# Proving compactness without using Heine-Borel Thm

• Nov 11th 2009, 03:51 PM
DPMachine
Proving compactness without using Heine-Borel Thm
Q: Let (a_n) be a sequence of reals so that a = lim(a_n) exists as n→∞. Let S = {a_1, a_2, a_3, · · · } ∪ {a}. Prove that any open cover of S has a finite subcover.

I am trying to prove this without using the Heine-Borel Theorem (Heine?Borel theorem - Wikipedia, the free encyclopedia), which is why it is giving me a little trouble. I'm guessing the goal is basically to arrive at a conclusion showing that S is compact, without using the fact that S is bounded and closed (because that's the Heine-Borel Thm).

My intuition would be to show that S is sequentially compact, so that any sequence in S has a subsequence converging to a limit point in S? I'm not sure where to go from here though... Any hint/help would be appreciated.
• Nov 11th 2009, 04:09 PM
Enrique2
Use the definition of compactness. Take $(U_i)_i$ an open covering of $S$. Choose $i_0$ such that $a\in U_{i_0}$. By the definition of convergence of a sequence, outside $U_{i_0}$ there are only a finite number of terms of the sequence. Now the conclusion is almost immediate.
• Nov 11th 2009, 04:56 PM
DPMachine
Quote:

Originally Posted by Enrique2
Use the definition of compactness. Take $(U_i)_i$ an open covering of $S$. Choose $i_0$ such that $a\in U_{i_0}$. By the definition of convergence of a sequence, outside $U_{i_0}$ there are only a finite number of terms of the sequence. Now the conclusion is almost immediate.

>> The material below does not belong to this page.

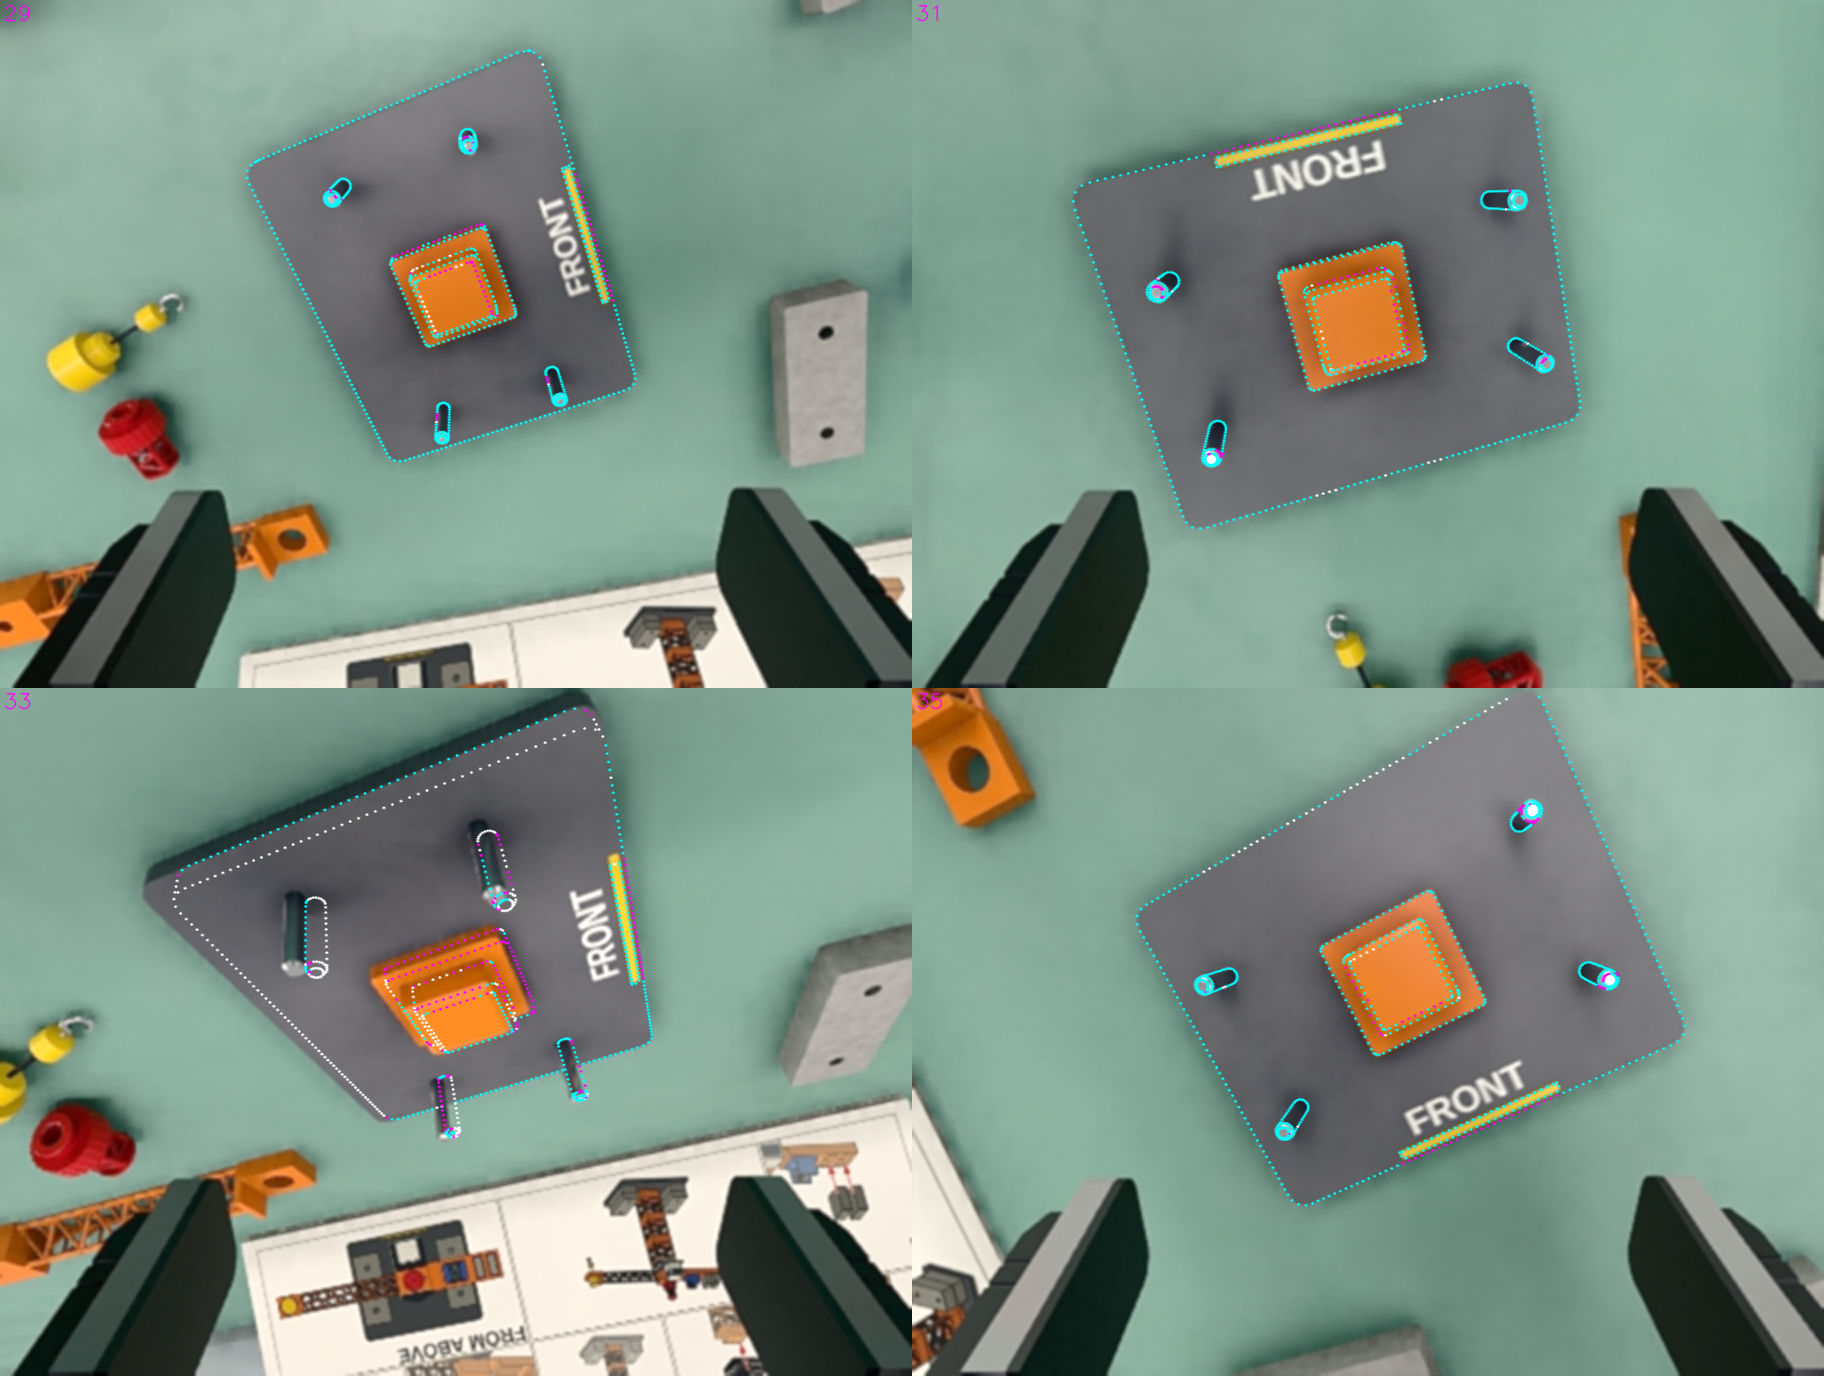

Just to clarify, so within $U_{i_0}$ there would be an infinite # of $a_{n}$ terms converging to $a$. If so, then S satisfies the definition of compactness that I had on the first post: "any sequence in S has a subsequence converging to a limit point in S" because $a_{n}$ converges to $a$ and any subsequences of $a_{n}$ converges to $a$. Is this right?
• Nov 11th 2009, 06:55 PM
redsoxfan325
Quote:

Originally Posted by DPMachine
Just to clarify, so within $U_{i_0}$ there would be an infinite # of $a_{n}$ terms converging to $a$. If so, then S satisfies the definition of compactness that I had on the first post: "any sequence in S has a subsequence converging to a limit point in S" because $a_{n}$ converges to $a$ and any subsequences of $a_{n}$ converges to $a$. Is this right?

Within $U_{i_0}$, there are infinitely many points of S. What Enrique is saying is that since this one open set covers all but finitely many $x_n\in S$ (say all $n>N$, for some $N$), then you can cover remaining points $a_1,...,a_N$ individually.

The "every sequence has a convergent subsequence" (Bolzano-Weierstrass Theorem) is not used in this particular proof; however, it can be used. Since $\{a_n\}$ converges to $a$, every subsequence also converges to $a$. Since $S=\{a_n\}\cup a$ every sequence has a convergent subsequence, so $S$ is compact.